Early Morning of the 18th, Bitcoin Recovers to $67,000 During Trading
First Monthly Rise in a Month... Positive US April CPI
US Hedge Funds Also Make Large-Scale Bitcoin Bets
The US Consumer Price Index (CPI) for April came in below market expectations, easing concerns and leading to a rise in the virtual asset market. With the likelihood of a Federal Reserve (Fed) interest rate cut in September increasing, news of large-scale bets by US hedge funds acted as a positive catalyst. Bitcoin prices also touched the $67,000 mark again in the early hours of the 18th, nearly a month after last reaching that level.
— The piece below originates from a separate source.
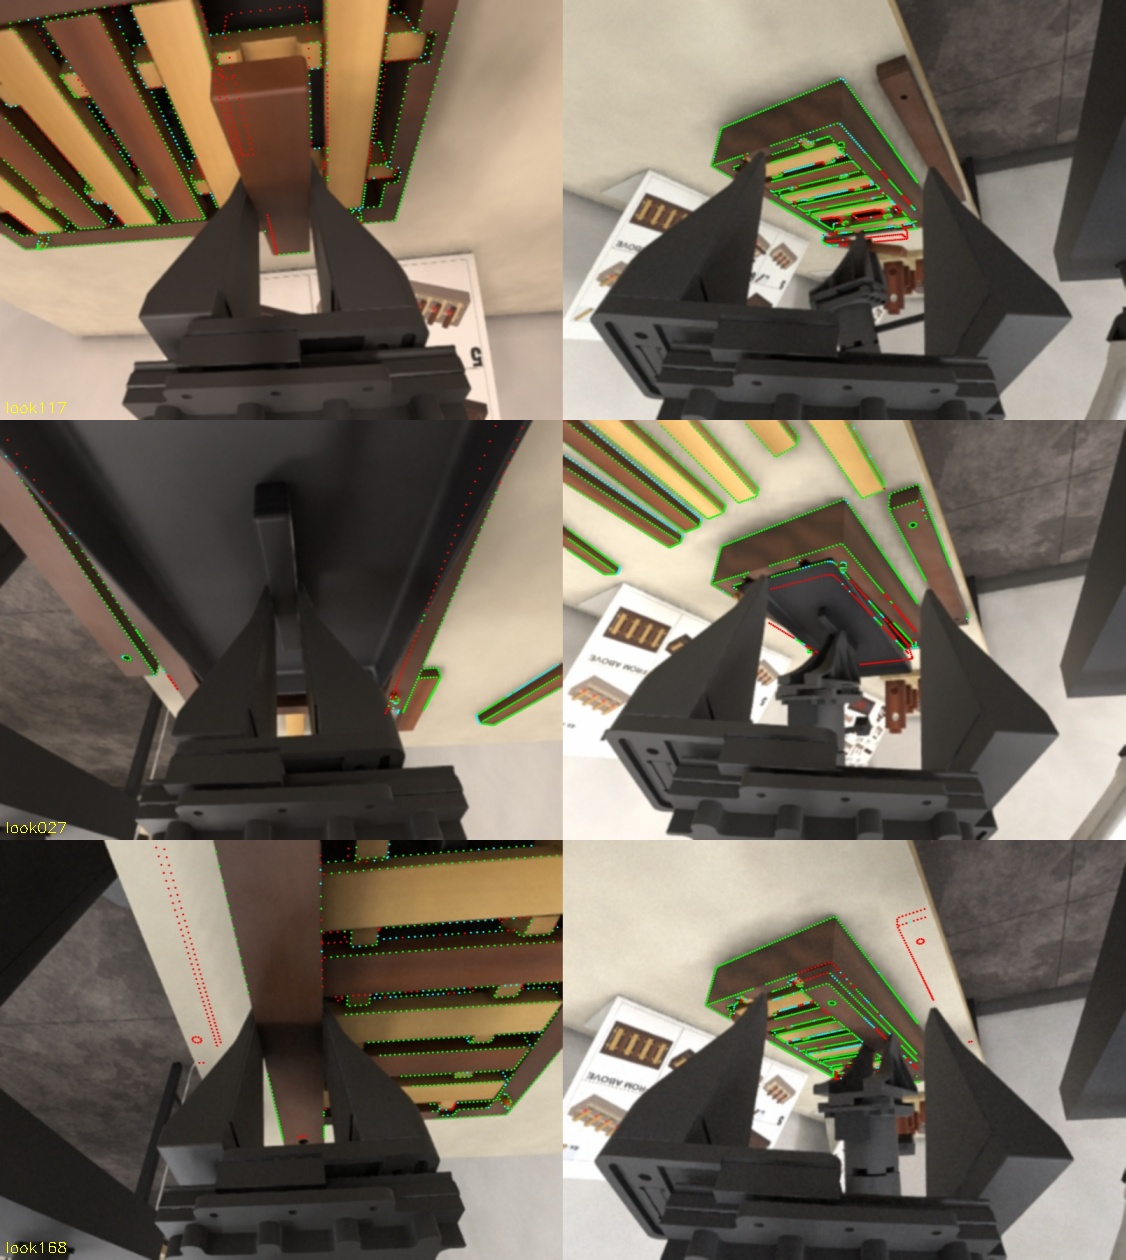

According to the global virtual asset market tracking site CoinMarketCap, as of 9:42 AM KST on the 18th, Bitcoin was trading at $66,803.40, up 2.32% from the previous day. Compared to a week ago, it rose 10.01%, and compared to a month ago, it increased by 9.02%. Year-over-year, it has recorded a gain of 143.78%.
Bitcoin prices started in the low $60,000 range on the 12th and gradually rebounded before surging on the 16th to quickly surpass the $65,000 level. The upward momentum continued, and in the early hours of the 18th, it briefly touched $67,000. This was the first time since April 24, nearly a month ago. Although some of the gains were later given back, the price remains in an upward trend.
The sharp price increase is interpreted as a result of growing relief over signals of slowing inflation. On the 15th (local time), the US Department of Labor announced that the April CPI rose 3.4% year-over-year. This matched market expectations and was slightly lower than March’s 3.5%. The core CPI, which excludes volatile energy and food prices, also rose 0.3% month-over-month and 3.6% year-over-year, in line with market forecasts. This marks the first time this year that the inflation rate has eased.
On the previous day, April 14 (local time), Fed Chair Jerome Powell hinted at holding interest rates steady, and the April CPI release fueled expectations of a rate cut. In a discussion hosted by the Dutch Foreign Banks Association, Powell said that while inflation is slowing more slowly than expected, "the likelihood that our next move will be a rate hike is low."
The revelation that institutional investors have made large-scale investments in Bitcoin also influenced market sentiment. According to foreign media on the 16th (local time), New York-based Millennium Management held approximately $2 billion worth of Bitcoin spot Exchange-Traded Funds (ETFs) in the first quarter. According to a report as of March 31, Millennium held $1.94 billion in Bitcoin spot ETFs, diversified across five different holdings.
Cryptocurrency specialist CoinDesk noted, "This week, as US inflation eased and hedge funds like Millennium Management showed significant interest in Bitcoin ETFs, the sentiment within the virtual asset market quickly reversed."
According to virtual asset data provider Alternative, the Fear & Greed Index, which measures investor sentiment, stood at 73 points (Greed) on the day. Last week, it was 53 points (Neutral). Alternative’s Fear & Greed Index ranges from 0, indicating extreme fear and pessimism about investing, to 100, indicating strong optimism.